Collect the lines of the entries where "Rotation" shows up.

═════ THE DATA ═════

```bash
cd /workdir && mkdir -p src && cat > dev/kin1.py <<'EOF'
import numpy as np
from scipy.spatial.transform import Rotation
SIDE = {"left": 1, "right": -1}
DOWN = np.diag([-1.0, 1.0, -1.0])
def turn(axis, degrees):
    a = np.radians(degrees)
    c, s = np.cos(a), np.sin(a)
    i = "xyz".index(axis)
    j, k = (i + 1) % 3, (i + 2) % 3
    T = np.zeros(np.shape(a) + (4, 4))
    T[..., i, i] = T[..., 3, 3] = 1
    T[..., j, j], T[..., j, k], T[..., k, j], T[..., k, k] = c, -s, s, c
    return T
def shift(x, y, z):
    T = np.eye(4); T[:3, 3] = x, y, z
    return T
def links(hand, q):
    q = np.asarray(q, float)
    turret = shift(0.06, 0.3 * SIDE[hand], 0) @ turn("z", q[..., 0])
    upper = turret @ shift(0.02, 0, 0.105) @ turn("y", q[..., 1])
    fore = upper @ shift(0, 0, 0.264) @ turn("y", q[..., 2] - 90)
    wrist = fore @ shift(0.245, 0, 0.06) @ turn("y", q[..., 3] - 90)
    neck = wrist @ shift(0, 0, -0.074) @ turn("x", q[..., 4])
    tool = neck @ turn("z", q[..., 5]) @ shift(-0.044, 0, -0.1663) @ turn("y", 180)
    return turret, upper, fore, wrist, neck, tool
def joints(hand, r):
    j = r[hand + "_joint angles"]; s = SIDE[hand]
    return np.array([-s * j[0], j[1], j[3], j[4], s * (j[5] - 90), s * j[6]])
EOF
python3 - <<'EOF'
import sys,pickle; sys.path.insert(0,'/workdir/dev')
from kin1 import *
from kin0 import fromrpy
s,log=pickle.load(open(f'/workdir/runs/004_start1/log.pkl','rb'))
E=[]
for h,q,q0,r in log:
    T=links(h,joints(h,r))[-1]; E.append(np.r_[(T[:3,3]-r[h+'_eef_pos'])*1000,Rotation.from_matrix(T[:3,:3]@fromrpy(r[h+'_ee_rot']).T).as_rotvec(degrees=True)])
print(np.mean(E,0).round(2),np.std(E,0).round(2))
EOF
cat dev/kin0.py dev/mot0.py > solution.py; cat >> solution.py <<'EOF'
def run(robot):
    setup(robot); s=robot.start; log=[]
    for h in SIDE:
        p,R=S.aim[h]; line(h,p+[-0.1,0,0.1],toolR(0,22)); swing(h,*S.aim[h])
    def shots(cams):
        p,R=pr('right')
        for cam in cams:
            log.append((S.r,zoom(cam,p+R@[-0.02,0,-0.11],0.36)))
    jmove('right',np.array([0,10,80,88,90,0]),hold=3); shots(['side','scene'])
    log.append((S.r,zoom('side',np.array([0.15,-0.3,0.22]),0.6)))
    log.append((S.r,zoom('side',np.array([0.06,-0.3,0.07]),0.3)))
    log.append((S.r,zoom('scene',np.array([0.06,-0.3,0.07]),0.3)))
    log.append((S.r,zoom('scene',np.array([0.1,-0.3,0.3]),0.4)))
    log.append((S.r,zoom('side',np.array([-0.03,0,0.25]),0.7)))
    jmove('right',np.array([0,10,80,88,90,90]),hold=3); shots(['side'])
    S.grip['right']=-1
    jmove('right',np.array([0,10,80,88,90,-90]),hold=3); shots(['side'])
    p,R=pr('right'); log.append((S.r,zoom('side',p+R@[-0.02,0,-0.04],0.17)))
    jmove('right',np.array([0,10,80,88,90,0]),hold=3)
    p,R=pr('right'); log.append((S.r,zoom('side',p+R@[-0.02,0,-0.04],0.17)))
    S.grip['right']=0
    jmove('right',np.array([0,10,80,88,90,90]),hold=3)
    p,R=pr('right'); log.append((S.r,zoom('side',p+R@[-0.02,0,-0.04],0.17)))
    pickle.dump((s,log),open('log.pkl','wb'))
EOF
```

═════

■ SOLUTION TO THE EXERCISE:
from scipy.spatial.transform import Rotation
    T=links(h,joints(h,r))[-1]; E.append(np.r_[(T[:3,3]-r[h+'_eef_pos'])*1000,Rotation.from_matrix(T[:3,:3]@fromrpy(r[h+'_ee_rot']).T).as_rotvec(degrees=True)])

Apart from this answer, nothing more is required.